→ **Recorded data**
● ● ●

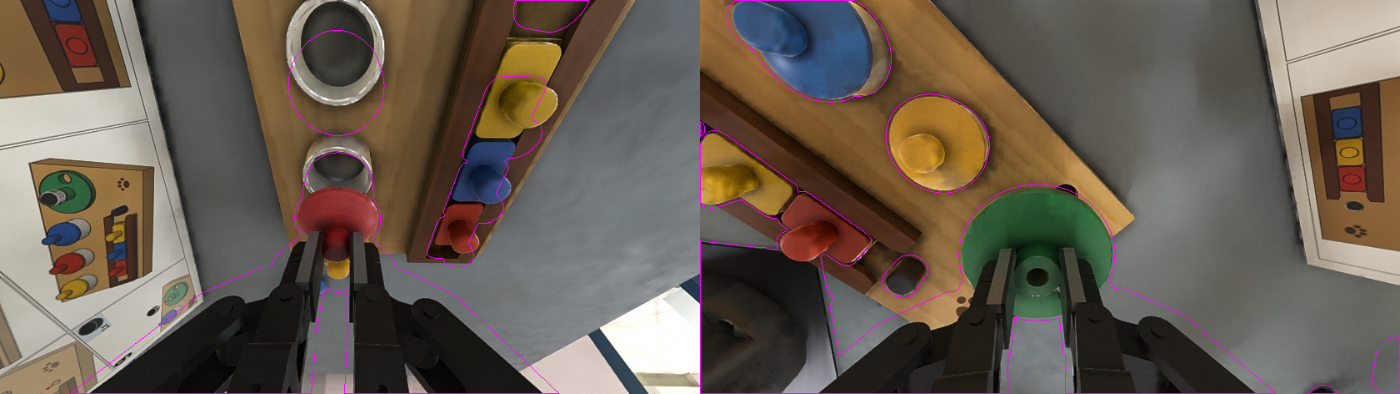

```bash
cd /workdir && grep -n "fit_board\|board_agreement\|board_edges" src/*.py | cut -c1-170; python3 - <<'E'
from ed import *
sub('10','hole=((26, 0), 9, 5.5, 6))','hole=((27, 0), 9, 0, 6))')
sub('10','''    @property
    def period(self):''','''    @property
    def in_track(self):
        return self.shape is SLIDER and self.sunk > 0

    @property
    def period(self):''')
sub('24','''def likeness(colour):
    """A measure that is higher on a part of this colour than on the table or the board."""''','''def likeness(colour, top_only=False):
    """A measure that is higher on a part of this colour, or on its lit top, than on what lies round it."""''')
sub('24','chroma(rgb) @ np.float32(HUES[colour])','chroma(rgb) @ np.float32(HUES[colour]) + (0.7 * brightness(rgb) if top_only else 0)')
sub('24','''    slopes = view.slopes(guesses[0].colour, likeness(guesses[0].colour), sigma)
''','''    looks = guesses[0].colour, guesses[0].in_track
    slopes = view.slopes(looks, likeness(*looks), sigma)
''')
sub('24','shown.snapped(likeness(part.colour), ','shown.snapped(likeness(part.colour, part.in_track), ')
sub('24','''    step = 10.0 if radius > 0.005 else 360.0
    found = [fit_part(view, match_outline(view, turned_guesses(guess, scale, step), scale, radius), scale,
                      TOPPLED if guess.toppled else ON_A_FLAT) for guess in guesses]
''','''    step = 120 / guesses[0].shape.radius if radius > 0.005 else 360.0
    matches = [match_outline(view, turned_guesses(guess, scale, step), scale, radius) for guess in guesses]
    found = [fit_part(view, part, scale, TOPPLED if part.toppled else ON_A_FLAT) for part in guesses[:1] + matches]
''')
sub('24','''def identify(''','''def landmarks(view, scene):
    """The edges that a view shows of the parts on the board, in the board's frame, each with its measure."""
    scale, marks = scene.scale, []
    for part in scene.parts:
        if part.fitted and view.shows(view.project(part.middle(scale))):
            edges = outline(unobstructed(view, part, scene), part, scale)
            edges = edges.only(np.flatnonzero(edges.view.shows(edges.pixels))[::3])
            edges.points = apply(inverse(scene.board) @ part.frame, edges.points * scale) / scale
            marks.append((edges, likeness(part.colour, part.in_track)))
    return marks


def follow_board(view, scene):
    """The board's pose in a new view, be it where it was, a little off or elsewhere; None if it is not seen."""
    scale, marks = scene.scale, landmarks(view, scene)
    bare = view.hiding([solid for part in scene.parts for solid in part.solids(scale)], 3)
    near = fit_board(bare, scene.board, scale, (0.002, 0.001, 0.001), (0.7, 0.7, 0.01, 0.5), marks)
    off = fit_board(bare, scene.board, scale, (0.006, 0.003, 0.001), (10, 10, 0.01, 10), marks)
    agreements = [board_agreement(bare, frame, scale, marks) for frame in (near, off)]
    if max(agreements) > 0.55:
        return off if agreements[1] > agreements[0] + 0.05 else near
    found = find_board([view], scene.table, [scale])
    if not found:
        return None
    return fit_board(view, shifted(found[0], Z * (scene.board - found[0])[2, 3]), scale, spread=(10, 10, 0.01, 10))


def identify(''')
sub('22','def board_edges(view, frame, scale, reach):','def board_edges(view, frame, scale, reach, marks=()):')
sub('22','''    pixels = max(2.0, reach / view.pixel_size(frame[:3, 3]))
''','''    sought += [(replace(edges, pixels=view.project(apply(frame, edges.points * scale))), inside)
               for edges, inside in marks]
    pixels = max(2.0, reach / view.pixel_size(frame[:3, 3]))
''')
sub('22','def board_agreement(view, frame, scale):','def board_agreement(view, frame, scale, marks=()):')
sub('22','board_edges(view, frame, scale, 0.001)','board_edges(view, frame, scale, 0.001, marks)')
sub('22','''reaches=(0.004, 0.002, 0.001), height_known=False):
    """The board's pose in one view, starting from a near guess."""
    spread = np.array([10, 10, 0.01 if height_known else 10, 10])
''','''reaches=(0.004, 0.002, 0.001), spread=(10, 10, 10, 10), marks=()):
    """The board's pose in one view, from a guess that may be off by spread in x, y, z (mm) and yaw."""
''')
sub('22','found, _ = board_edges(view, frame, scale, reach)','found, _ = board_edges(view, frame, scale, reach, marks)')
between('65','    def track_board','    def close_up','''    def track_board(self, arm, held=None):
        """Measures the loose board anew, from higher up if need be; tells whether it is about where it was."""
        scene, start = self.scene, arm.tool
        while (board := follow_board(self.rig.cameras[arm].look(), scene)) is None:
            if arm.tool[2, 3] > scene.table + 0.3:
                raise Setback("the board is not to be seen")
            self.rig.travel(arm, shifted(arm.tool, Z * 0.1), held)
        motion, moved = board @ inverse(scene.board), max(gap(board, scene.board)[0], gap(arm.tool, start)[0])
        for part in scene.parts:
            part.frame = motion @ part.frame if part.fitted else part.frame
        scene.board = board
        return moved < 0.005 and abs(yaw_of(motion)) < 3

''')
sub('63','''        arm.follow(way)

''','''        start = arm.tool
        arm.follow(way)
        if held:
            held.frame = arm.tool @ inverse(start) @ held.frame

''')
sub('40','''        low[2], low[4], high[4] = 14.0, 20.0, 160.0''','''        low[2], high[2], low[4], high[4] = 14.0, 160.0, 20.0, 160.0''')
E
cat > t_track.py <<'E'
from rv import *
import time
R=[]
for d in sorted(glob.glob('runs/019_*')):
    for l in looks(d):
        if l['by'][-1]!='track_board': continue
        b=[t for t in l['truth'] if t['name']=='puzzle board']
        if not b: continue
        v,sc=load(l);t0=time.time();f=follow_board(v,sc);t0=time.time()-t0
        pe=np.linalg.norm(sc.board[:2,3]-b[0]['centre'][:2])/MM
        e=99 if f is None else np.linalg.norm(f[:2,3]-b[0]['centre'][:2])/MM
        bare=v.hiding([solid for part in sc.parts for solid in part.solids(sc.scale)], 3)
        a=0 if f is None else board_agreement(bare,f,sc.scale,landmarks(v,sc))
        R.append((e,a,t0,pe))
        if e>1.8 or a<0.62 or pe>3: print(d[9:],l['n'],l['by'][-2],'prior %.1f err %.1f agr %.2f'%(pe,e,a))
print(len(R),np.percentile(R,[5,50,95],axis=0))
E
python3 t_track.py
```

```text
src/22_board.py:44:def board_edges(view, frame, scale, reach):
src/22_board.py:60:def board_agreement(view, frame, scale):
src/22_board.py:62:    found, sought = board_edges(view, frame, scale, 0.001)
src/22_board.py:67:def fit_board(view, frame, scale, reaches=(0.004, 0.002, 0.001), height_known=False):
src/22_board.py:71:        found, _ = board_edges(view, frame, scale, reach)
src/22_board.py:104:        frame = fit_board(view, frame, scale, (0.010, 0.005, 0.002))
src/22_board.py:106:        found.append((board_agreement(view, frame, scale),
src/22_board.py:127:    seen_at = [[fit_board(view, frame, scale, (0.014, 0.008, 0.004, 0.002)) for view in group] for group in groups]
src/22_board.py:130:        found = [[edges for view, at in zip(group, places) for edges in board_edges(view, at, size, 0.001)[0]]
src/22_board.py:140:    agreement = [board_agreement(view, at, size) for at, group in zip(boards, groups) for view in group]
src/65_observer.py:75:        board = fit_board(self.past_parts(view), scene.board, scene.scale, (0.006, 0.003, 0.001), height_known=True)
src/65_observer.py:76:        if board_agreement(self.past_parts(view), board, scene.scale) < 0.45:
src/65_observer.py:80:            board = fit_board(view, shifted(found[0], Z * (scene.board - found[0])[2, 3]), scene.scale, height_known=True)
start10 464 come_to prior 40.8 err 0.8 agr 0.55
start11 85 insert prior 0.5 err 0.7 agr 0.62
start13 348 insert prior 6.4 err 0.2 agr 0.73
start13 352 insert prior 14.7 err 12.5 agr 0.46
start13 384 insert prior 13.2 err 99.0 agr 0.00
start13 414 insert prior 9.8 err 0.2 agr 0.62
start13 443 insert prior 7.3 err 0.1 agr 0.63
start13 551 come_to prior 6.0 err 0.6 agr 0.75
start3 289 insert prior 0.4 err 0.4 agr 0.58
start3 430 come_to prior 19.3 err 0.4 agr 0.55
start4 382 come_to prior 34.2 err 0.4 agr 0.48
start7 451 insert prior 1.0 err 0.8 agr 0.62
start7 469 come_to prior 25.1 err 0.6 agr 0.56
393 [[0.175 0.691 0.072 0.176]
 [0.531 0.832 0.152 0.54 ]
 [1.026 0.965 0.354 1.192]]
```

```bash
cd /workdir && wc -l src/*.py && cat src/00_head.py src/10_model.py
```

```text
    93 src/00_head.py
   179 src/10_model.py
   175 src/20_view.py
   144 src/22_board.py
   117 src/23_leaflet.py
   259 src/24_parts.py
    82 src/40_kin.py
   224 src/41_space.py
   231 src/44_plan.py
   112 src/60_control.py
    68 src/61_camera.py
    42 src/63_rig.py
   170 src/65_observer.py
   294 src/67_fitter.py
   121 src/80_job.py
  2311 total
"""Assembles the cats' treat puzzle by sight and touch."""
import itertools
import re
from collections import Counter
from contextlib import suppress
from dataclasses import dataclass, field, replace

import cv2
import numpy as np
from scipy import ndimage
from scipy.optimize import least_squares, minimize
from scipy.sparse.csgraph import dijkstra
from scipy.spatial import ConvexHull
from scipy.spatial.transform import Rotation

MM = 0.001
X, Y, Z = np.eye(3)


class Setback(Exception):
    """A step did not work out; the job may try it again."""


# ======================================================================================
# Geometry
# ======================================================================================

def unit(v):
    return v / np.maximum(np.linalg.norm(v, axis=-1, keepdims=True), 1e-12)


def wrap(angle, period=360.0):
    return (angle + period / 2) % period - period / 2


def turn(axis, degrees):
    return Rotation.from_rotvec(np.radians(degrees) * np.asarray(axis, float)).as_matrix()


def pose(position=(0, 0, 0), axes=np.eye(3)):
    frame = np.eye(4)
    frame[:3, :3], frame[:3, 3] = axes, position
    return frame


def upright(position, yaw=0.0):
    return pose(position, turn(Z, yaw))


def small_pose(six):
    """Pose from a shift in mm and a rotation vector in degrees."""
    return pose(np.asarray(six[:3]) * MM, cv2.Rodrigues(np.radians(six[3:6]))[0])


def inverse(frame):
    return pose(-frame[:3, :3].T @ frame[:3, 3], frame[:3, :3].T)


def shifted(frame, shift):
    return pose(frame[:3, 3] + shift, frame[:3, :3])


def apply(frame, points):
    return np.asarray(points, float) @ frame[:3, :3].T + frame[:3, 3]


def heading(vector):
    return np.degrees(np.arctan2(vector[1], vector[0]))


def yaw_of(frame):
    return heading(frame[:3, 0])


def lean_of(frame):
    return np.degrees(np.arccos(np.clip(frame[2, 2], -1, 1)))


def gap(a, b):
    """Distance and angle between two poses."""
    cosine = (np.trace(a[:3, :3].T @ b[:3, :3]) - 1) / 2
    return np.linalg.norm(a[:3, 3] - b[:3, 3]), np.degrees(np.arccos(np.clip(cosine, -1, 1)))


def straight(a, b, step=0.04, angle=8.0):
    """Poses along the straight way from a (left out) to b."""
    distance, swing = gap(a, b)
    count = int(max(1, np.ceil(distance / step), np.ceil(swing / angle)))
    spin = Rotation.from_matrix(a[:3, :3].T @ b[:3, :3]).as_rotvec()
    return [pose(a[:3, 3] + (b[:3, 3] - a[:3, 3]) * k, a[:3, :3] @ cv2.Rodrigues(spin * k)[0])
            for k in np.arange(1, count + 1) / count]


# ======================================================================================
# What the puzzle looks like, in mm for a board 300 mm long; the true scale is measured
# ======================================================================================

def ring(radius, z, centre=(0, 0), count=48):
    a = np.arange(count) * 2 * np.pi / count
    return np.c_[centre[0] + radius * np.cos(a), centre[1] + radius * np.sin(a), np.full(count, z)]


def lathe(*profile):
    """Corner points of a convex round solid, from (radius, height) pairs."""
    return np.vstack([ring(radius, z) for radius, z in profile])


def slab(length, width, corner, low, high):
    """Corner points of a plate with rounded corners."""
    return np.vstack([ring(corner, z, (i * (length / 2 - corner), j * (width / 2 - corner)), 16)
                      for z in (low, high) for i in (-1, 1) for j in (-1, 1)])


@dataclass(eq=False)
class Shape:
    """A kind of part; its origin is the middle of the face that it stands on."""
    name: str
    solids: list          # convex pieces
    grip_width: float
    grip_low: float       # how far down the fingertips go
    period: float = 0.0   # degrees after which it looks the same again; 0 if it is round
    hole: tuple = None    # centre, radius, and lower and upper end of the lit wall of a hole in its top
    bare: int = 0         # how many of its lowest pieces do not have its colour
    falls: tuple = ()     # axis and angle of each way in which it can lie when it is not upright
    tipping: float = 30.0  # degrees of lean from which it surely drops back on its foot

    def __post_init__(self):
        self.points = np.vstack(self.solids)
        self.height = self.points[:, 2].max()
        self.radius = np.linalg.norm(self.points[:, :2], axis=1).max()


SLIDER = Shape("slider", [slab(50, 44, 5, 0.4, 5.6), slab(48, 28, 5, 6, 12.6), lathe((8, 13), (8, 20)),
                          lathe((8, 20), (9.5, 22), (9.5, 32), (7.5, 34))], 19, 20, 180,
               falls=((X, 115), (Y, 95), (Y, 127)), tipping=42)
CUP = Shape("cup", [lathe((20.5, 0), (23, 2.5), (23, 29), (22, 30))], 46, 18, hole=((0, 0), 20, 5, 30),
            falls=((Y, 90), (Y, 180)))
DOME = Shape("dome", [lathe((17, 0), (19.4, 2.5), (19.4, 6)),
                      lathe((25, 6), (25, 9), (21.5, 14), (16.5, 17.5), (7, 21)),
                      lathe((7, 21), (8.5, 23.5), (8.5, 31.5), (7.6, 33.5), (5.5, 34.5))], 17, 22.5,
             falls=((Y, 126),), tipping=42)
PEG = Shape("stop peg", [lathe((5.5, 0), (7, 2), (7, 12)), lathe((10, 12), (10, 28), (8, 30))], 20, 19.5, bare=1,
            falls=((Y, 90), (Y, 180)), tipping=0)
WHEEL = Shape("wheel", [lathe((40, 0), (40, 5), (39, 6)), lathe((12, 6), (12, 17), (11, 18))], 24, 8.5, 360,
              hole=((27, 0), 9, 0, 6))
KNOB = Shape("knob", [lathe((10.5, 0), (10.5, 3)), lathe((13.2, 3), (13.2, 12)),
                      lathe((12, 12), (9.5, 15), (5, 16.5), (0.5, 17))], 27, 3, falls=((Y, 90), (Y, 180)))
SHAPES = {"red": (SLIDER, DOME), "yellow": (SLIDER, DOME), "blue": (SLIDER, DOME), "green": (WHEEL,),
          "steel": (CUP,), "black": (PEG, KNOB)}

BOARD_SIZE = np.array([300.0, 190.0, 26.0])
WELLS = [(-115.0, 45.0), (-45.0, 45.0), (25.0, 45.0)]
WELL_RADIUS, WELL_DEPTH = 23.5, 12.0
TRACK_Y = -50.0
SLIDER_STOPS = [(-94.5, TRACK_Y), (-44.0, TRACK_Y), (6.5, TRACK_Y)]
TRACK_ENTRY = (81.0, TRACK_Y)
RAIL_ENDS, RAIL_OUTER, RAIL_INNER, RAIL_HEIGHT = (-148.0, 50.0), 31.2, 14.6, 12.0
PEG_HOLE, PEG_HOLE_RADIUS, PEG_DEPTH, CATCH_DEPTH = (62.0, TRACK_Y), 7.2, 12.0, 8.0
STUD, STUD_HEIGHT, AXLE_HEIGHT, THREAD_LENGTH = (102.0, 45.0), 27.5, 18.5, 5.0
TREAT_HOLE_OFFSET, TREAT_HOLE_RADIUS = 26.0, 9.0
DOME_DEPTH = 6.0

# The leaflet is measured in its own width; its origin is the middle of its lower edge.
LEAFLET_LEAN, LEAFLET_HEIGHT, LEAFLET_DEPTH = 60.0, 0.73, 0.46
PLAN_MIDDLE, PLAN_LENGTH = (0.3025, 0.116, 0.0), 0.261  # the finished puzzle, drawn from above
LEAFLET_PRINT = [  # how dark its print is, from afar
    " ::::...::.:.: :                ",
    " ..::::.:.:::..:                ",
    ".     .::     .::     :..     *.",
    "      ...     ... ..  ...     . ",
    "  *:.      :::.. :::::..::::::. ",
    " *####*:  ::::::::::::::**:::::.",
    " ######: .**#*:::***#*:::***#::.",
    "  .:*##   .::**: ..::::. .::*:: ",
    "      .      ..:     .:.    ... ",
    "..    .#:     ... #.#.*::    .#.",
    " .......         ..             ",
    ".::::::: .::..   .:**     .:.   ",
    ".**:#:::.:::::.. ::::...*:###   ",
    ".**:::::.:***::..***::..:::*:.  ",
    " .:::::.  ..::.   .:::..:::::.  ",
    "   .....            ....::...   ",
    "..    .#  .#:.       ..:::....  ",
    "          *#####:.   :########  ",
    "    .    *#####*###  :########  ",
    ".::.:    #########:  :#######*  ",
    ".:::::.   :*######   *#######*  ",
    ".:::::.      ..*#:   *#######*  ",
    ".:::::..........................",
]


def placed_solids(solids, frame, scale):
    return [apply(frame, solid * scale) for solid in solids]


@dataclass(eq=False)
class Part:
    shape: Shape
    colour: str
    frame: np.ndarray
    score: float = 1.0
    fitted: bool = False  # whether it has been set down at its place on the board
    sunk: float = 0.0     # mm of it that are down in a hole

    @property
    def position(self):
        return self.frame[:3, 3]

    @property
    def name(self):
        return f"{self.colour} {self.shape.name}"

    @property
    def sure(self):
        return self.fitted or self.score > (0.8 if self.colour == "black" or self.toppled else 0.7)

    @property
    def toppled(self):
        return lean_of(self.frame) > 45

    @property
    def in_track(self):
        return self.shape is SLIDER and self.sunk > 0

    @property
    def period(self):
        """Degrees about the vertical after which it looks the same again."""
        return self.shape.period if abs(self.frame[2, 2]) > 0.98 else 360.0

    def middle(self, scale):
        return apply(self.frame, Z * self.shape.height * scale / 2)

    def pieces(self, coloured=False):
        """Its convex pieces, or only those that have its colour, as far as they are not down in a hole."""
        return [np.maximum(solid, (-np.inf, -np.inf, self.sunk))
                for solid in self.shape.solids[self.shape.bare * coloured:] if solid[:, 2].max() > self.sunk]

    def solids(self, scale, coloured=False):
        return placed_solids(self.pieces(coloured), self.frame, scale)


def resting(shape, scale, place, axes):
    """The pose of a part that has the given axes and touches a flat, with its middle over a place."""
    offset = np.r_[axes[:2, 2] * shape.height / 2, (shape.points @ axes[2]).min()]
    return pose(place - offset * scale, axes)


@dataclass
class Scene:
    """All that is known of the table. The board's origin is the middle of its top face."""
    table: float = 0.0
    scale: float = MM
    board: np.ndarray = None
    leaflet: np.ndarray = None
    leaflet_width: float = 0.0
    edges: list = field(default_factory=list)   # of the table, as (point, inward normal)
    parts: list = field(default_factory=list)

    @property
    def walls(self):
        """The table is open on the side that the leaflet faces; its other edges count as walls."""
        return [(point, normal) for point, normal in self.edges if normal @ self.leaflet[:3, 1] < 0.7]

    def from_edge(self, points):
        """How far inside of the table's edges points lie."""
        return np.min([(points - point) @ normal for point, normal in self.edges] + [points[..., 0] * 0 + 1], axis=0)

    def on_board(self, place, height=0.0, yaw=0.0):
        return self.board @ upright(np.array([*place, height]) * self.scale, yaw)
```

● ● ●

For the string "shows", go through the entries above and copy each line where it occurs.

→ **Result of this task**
    """The edges that a view shows of the parts on the board, in the board's frame, each with its measure."""
        if part.fitted and view.shows(view.project(part.middle(scale))):
            edges = edges.only(np.flatnonzero(edges.view.shows(edges.pixels))[::3])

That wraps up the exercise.